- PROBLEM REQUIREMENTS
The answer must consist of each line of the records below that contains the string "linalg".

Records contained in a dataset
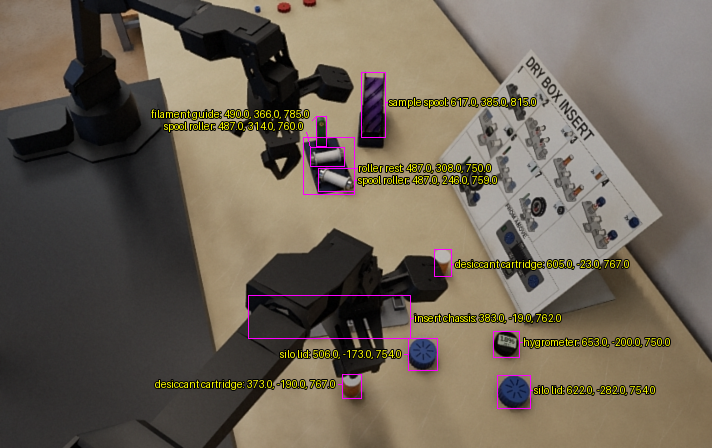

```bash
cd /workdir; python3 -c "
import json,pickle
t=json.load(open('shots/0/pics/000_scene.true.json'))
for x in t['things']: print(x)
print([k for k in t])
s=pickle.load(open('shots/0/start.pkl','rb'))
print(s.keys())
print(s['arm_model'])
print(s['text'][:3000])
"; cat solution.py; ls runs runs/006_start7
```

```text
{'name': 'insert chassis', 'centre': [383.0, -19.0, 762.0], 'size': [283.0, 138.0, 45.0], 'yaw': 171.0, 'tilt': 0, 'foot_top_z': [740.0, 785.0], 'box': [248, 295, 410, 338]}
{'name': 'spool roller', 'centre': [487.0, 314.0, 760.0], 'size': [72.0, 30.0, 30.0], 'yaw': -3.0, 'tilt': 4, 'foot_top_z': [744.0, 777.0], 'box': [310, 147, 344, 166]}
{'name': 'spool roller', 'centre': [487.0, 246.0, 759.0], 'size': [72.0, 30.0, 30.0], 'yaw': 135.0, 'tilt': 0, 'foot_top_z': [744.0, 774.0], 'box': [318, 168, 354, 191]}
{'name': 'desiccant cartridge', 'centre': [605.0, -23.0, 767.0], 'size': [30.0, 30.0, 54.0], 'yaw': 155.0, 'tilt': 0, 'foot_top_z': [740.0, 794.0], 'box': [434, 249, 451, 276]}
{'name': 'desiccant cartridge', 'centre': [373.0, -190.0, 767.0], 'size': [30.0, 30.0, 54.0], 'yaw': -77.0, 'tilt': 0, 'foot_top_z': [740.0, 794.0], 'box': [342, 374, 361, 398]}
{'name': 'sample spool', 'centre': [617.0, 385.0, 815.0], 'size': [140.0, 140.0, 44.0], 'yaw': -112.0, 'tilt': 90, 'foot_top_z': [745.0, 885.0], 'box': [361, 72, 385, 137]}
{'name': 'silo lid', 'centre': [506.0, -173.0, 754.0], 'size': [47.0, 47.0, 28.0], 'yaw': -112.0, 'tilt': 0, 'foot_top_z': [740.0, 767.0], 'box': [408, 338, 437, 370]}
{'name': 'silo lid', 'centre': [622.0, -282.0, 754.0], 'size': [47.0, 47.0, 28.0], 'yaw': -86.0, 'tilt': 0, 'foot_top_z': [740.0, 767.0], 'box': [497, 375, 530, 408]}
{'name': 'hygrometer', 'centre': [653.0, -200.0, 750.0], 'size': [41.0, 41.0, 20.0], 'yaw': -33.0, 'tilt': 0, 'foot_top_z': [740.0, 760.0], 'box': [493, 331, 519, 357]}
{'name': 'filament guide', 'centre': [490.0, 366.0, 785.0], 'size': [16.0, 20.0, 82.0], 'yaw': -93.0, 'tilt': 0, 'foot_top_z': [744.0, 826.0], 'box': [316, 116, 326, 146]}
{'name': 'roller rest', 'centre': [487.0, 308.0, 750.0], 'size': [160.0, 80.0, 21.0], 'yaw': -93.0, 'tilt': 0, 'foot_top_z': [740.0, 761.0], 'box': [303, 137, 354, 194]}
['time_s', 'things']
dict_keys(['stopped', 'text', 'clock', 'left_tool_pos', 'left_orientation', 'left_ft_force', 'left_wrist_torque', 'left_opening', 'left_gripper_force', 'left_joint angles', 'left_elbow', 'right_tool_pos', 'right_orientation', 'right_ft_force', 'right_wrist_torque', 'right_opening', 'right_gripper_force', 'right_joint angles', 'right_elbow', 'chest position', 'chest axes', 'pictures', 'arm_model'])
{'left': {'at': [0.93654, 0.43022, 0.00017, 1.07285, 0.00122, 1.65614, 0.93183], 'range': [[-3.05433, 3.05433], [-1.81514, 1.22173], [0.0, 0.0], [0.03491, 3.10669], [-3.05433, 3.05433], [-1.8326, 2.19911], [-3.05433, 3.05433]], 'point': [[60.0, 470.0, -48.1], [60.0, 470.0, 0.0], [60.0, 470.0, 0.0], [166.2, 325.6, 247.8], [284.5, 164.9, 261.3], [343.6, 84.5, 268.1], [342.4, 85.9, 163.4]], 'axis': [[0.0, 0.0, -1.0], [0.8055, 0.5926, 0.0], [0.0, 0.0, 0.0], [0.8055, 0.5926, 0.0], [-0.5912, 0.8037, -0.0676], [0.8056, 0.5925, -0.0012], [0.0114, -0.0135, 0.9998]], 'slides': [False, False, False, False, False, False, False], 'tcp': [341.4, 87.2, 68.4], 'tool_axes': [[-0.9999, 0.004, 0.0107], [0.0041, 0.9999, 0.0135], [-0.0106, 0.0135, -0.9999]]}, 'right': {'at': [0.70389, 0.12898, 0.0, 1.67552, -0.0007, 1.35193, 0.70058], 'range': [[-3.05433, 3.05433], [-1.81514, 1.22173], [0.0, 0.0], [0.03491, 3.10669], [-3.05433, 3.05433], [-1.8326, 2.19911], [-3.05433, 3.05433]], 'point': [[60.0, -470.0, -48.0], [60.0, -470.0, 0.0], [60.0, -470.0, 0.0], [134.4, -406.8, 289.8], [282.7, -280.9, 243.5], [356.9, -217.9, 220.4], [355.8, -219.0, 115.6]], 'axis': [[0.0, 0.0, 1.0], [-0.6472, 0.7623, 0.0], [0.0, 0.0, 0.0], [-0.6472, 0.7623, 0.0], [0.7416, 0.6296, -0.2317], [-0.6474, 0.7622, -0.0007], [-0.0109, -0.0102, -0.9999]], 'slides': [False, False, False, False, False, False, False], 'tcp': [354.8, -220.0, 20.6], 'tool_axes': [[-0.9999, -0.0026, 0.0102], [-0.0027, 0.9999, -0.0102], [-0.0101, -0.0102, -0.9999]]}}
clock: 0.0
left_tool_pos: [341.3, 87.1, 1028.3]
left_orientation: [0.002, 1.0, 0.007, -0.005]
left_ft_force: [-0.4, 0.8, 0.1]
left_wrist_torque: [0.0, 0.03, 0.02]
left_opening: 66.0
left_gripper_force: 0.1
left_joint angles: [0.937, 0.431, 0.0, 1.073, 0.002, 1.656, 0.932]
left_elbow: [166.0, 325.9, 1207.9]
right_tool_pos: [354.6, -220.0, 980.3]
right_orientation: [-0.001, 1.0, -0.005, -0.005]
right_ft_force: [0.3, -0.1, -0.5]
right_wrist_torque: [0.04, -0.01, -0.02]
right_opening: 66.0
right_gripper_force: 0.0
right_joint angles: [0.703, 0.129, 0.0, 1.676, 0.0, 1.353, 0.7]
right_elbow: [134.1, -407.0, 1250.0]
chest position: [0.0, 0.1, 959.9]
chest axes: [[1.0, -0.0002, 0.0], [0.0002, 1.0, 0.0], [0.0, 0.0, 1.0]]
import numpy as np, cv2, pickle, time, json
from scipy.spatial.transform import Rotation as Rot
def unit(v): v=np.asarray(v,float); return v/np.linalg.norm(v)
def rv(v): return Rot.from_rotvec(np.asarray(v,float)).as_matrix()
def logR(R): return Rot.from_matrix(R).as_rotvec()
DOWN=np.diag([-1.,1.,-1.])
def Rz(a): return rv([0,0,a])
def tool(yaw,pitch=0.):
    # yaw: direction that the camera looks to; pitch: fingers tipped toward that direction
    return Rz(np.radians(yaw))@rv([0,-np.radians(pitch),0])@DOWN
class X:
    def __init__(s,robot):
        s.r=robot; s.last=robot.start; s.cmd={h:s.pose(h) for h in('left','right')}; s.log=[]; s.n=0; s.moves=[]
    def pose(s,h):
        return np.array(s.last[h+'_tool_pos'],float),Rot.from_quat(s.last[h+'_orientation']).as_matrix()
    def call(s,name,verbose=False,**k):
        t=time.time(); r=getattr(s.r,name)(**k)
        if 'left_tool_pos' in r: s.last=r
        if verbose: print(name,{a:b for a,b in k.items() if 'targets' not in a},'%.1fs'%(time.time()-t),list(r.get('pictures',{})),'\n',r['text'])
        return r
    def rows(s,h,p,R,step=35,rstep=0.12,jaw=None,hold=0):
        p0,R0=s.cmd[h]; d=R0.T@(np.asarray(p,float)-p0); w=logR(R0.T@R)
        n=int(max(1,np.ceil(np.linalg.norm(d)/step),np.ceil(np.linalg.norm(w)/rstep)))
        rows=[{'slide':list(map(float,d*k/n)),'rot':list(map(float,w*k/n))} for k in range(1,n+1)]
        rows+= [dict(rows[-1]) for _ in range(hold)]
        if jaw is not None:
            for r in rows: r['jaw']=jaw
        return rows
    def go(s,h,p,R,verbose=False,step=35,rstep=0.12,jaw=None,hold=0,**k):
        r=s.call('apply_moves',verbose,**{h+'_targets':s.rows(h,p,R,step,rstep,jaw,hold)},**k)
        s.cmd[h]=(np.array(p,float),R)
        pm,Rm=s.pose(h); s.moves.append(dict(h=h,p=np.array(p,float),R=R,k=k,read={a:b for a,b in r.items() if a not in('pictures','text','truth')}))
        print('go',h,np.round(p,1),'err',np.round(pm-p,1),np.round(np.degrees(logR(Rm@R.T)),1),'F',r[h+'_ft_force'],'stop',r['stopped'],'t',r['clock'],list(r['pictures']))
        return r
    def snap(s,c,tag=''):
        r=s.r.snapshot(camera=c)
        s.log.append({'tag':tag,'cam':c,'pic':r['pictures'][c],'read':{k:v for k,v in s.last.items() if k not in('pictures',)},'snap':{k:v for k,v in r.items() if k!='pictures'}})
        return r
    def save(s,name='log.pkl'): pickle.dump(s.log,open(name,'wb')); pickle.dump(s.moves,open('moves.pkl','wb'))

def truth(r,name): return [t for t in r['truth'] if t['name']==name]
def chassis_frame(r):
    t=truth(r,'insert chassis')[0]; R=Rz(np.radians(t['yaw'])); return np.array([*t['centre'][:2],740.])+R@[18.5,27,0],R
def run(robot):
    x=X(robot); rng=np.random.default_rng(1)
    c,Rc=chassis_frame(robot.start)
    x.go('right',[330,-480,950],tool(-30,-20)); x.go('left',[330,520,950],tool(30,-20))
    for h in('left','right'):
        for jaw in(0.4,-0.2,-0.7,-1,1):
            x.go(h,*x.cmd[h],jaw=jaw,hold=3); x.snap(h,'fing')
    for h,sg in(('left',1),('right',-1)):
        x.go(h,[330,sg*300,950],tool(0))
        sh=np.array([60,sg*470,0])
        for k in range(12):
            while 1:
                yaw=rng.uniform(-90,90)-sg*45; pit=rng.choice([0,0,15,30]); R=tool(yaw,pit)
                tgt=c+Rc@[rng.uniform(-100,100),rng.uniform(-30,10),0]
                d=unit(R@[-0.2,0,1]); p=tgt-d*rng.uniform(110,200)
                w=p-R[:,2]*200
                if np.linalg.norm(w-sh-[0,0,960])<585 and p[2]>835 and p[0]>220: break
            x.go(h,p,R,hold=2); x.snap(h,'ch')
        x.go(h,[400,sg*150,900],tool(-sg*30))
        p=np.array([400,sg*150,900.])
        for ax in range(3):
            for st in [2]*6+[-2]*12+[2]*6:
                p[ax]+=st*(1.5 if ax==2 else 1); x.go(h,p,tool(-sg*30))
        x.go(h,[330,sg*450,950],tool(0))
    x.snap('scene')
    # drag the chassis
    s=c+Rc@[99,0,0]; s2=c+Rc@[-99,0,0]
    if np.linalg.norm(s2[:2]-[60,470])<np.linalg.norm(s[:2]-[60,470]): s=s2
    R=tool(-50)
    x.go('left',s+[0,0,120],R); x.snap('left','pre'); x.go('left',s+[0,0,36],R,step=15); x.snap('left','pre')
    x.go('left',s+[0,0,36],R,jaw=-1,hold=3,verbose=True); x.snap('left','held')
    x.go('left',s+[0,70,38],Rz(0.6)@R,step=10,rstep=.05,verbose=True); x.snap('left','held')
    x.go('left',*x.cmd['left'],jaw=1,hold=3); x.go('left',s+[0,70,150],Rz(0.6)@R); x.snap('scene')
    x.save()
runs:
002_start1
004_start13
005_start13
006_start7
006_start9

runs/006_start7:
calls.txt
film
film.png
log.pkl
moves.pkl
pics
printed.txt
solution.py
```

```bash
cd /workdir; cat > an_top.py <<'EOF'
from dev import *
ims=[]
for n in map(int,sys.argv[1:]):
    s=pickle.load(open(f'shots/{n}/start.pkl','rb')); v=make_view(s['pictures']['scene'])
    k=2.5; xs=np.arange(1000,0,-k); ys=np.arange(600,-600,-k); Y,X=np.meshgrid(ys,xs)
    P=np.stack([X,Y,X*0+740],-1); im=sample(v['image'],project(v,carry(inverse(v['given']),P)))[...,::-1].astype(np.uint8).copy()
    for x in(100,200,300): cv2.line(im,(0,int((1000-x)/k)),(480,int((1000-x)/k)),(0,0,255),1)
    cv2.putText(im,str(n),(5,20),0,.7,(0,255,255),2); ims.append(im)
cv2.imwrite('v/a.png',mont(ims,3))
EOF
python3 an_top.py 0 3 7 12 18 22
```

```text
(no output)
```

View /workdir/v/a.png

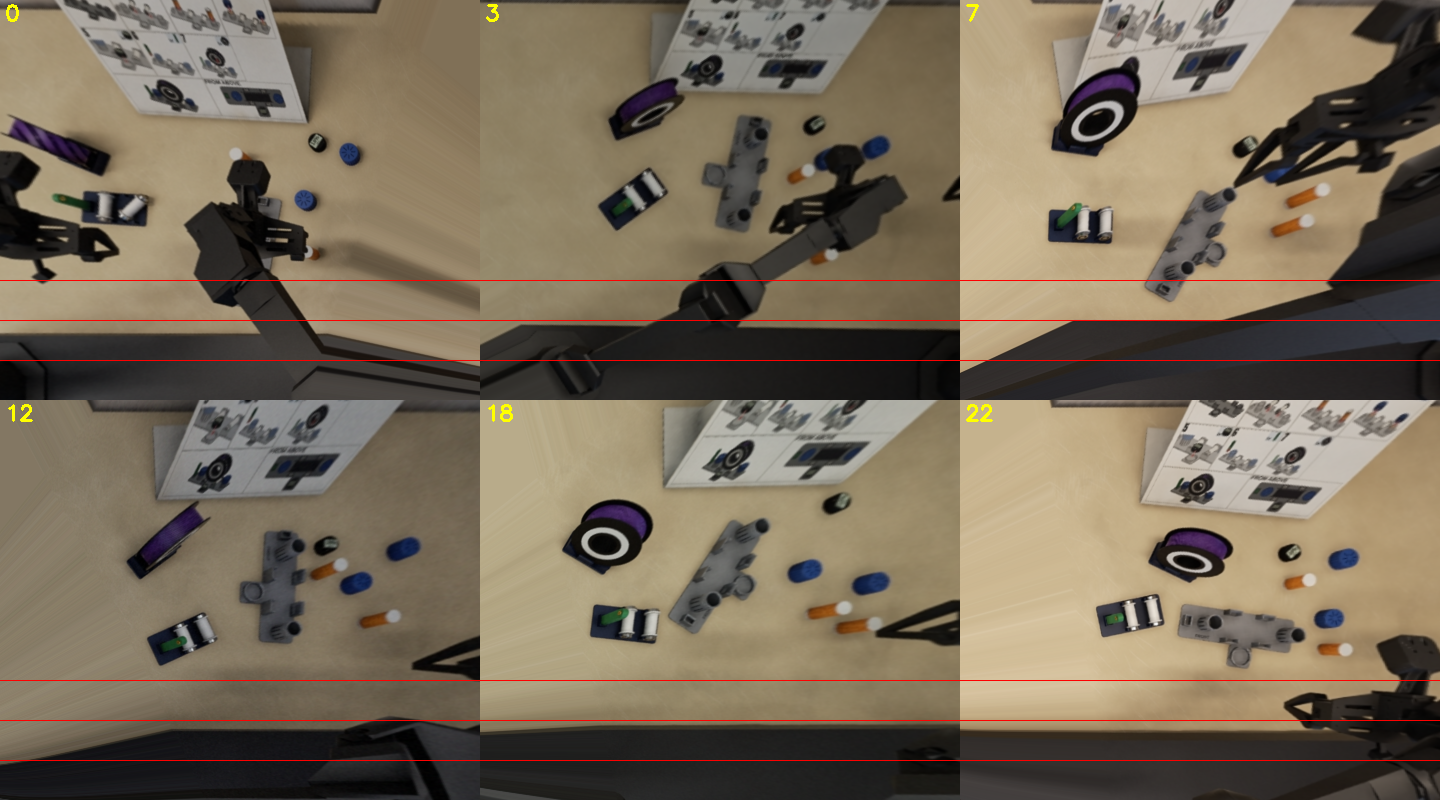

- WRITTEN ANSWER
def unit(v): v=np.asarray(v,float); return v/np.linalg.norm(v)
        n=int(max(1,np.ceil(np.linalg.norm(d)/step),np.ceil(np.linalg.norm(w)/rstep)))
                if np.linalg.norm(w-sh-[0,0,960])<585 and p[2]>835 and p[0]>220: break
    if np.linalg.norm(s2[:2]-[60,470])<np.linalg.norm(s[:2]-[60,470]): s=s2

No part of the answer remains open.